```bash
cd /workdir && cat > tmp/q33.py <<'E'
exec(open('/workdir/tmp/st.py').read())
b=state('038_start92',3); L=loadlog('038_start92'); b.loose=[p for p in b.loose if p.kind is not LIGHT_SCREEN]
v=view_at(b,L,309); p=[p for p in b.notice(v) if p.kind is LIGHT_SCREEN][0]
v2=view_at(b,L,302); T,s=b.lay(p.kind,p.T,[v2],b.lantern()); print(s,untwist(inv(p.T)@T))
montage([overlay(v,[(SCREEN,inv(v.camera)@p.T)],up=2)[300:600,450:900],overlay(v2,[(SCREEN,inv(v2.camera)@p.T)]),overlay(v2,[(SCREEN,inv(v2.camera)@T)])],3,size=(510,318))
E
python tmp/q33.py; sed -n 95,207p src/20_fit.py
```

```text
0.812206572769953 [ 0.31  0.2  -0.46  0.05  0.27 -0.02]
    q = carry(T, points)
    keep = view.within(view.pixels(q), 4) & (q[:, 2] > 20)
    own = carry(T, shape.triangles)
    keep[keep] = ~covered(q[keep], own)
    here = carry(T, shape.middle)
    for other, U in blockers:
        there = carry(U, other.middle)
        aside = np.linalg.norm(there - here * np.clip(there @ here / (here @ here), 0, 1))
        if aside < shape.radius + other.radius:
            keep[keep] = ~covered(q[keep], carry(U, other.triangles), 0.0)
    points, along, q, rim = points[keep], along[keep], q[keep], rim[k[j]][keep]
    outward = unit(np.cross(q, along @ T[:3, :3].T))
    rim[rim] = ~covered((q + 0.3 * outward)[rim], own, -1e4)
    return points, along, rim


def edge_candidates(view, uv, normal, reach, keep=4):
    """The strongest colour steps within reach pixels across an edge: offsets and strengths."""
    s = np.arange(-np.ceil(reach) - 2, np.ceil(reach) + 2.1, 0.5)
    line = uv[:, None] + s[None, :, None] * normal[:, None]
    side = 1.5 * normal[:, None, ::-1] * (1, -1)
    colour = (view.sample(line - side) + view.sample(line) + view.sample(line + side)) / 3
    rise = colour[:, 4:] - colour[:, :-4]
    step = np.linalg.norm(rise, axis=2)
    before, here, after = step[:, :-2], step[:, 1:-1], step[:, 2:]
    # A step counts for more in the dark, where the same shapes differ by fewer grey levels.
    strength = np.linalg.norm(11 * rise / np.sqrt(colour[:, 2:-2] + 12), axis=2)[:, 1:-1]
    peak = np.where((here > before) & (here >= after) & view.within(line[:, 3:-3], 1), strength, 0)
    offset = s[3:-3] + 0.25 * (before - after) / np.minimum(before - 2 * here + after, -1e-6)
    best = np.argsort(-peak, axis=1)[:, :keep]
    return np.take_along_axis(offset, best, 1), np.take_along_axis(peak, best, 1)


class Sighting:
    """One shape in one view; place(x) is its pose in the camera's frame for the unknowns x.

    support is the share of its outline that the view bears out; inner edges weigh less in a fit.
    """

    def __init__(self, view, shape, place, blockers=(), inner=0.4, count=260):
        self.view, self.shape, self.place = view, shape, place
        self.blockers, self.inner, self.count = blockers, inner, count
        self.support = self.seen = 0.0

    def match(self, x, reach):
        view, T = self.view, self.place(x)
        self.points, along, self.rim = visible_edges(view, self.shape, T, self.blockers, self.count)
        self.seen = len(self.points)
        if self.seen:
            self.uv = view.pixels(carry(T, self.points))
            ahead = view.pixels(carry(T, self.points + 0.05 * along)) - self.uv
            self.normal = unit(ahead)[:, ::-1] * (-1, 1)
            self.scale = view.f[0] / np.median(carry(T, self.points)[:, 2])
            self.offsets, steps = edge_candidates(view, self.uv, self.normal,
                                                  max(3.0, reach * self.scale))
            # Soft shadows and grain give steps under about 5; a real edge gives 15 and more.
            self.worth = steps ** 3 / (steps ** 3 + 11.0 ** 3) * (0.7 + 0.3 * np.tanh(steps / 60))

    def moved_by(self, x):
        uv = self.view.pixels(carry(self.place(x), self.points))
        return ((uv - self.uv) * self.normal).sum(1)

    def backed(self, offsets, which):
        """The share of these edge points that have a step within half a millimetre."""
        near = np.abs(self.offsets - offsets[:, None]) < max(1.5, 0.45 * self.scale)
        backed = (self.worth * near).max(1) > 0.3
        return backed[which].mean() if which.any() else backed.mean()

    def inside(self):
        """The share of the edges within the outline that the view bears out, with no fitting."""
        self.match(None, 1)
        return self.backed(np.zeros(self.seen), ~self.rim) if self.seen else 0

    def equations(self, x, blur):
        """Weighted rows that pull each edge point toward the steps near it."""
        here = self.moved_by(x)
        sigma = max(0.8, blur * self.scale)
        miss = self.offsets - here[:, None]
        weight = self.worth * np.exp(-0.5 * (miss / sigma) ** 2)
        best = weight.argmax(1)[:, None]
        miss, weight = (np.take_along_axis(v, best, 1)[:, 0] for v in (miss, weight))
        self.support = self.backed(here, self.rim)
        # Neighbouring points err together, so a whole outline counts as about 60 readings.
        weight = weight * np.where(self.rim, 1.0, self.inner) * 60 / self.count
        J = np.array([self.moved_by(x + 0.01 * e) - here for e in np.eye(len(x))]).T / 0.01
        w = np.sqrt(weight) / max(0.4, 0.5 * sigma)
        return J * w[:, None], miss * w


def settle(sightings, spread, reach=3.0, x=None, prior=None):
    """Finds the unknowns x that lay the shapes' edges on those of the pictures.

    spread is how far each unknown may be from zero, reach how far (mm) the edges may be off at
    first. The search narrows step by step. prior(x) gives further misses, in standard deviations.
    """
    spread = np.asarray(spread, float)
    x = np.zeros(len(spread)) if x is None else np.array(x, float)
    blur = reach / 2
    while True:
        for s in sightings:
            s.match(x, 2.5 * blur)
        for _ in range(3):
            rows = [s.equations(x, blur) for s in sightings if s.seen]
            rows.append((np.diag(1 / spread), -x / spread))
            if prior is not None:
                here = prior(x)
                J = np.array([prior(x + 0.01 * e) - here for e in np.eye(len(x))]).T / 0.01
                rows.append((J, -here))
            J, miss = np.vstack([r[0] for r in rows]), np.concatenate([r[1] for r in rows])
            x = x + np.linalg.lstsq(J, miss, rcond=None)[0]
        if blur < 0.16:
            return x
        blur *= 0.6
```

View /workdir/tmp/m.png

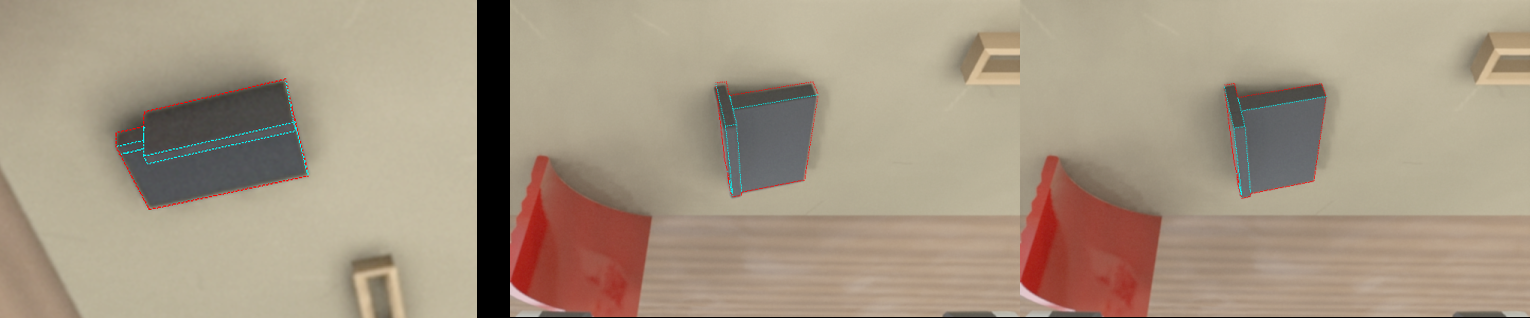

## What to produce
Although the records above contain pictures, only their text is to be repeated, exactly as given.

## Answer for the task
```bash
cd /workdir && cat > tmp/q33.py <<'E'
exec(open('/workdir/tmp/st.py').read())
b=state('038_start92',3); L=loadlog('038_start92'); b.loose=[p for p in b.loose if p.kind is not LIGHT_SCREEN]
v=view_at(b,L,309); p=[p for p in b.notice(v) if p.kind is LIGHT_SCREEN][0]
v2=view_at(b,L,302); T,s=b.lay(p.kind,p.T,[v2],b.lantern()); print(s,untwist(inv(p.T)@T))
montage([overlay(v,[(SCREEN,inv(v.camera)@p.T)],up=2)[300:600,450:900],overlay(v2,[(SCREEN,inv(v2.camera)@p.T)]),overlay(v2,[(SCREEN,inv(v2.camera)@T)])],3,size=(510,318))
E
python tmp/q33.py; sed -n 95,207p src/20_fit.py
```

```text
0.812206572769953 [ 0.31  0.2  -0.46  0.05  0.27 -0.02]
    q = carry(T, points)
    keep = view.within(view.pixels(q), 4) & (q[:, 2] > 20)
    own = carry(T, shape.triangles)
    keep[keep] = ~covered(q[keep], own)
    here = carry(T, shape.middle)
    for other, U in blockers:
        there = carry(U, other.middle)
        aside = np.linalg.norm(there - here * np.clip(there @ here / (here @ here), 0, 1))
        if aside < shape.radius + other.radius:
            keep[keep] = ~covered(q[keep], carry(U, other.triangles), 0.0)
    points, along, q, rim = points[keep], along[keep], q[keep], rim[k[j]][keep]
    outward = unit(np.cross(q, along @ T[:3, :3].T))
    rim[rim] = ~covered((q + 0.3 * outward)[rim], own, -1e4)
    return points, along, rim


def edge_candidates(view, uv, normal, reach, keep=4):
    """The strongest colour steps within reach pixels across an edge: offsets and strengths."""
    s = np.arange(-np.ceil(reach) - 2, np.ceil(reach) + 2.1, 0.5)
    line = uv[:, None] + s[None, :, None] * normal[:, None]
    side = 1.5 * normal[:, None, ::-1] * (1, -1)
    colour = (view.sample(line - side) + view.sample(line) + view.sample(line + side)) / 3
    rise = colour[:, 4:] - colour[:, :-4]
    step = np.linalg.norm(rise, axis=2)
    before, here, after = step[:, :-2], step[:, 1:-1], step[:, 2:]
    # A step counts for more in the dark, where the same shapes differ by fewer grey levels.
    strength = np.linalg.norm(11 * rise / np.sqrt(colour[:, 2:-2] + 12), axis=2)[:, 1:-1]
    peak = np.where((here > before) & (here >= after) & view.within(line[:, 3:-3], 1), strength, 0)
    offset = s[3:-3] + 0.25 * (before - after) / np.minimum(before - 2 * here + after, -1e-6)
    best = np.argsort(-peak, axis=1)[:, :keep]
    return np.take_along_axis(offset, best, 1), np.take_along_axis(peak, best, 1)


class Sighting:
    """One shape in one view; place(x) is its pose in the camera's frame for the unknowns x.

    support is the share of its outline that the view bears out; inner edges weigh less in a fit.
    """

    def __init__(self, view, shape, place, blockers=(), inner=0.4, count=260):
        self.view, self.shape, self.place = view, shape, place
        self.blockers, self.inner, self.count = blockers, inner, count
        self.support = self.seen = 0.0

    def match(self, x, reach):
        view, T = self.view, self.place(x)
        self.points, along, self.rim = visible_edges(view, self.shape, T, self.blockers, self.count)
        self.seen = len(self.points)
        if self.seen:
            self.uv = view.pixels(carry(T, self.points))
            ahead = view.pixels(carry(T, self.points + 0.05 * along)) - self.uv
            self.normal = unit(ahead)[:, ::-1] * (-1, 1)
            self.scale = view.f[0] / np.median(carry(T, self.points)[:, 2])
            self.offsets, steps = edge_candidates(view, self.uv, self.normal,
                                                  max(3.0, reach * self.scale))
            # Soft shadows and grain give steps under about 5; a real edge gives 15 and more.
            self.worth = steps ** 3 / (steps ** 3 + 11.0 ** 3) * (0.7 + 0.3 * np.tanh(steps / 60))

    def moved_by(self, x):
        uv = self.view.pixels(carry(self.place(x), self.points))
        return ((uv - self.uv) * self.normal).sum(1)

    def backed(self, offsets, which):
        """The share of these edge points that have a step within half a millimetre."""
        near = np.abs(self.offsets - offsets[:, None]) < max(1.5, 0.45 * self.scale)
        backed = (self.worth * near).max(1) > 0.3
        return backed[which].mean() if which.any() else backed.mean()

    def inside(self):
        """The share of the edges within the outline that the view bears out, with no fitting."""
        self.match(None, 1)
        return self.backed(np.zeros(self.seen), ~self.rim) if self.seen else 0

    def equations(self, x, blur):
        """Weighted rows that pull each edge point toward the steps near it."""
        here = self.moved_by(x)
        sigma = max(0.8, blur * self.scale)
        miss = self.offsets - here[:, None]
        weight = self.worth * np.exp(-0.5 * (miss / sigma) ** 2)
        best = weight.argmax(1)[:, None]
        miss, weight = (np.take_along_axis(v, best, 1)[:, 0] for v in (miss, weight))
        self.support = self.backed(here, self.rim)
        # Neighbouring points err together, so a whole outline counts as about 60 readings.
        weight = weight * np.where(self.rim, 1.0, self.inner) * 60 / self.count
        J = np.array([self.moved_by(x + 0.01 * e) - here for e in np.eye(len(x))]).T / 0.01
        w = np.sqrt(weight) / max(0.4, 0.5 * sigma)
        return J * w[:, None], miss * w


def settle(sightings, spread, reach=3.0, x=None, prior=None):
    """Finds the unknowns x that lay the shapes' edges on those of the pictures.

    spread is how far each unknown may be from zero, reach how far (mm) the edges may be off at
    first. The search narrows step by step. prior(x) gives further misses, in standard deviations.
    """
    spread = np.asarray(spread, float)
    x = np.zeros(len(spread)) if x is None else np.array(x, float)
    blur = reach / 2
    while True:
        for s in sightings:
            s.match(x, 2.5 * blur)
        for _ in range(3):
            rows = [s.equations(x, blur) for s in sightings if s.seen]
            rows.append((np.diag(1 / spread), -x / spread))
            if prior is not None:
                here = prior(x)
                J = np.array([prior(x + 0.01 * e) - here for e in np.eye(len(x))]).T / 0.01
                rows.append((J, -here))
            J, miss = np.vstack([r[0] for r in rows]), np.concatenate([r[1] for r in rows])
            x = x + np.linalg.lstsq(J, miss, rcond=None)[0]
        if blur < 0.16:
            return x
        blur *= 0.6
```

View /workdir/tmp/m.png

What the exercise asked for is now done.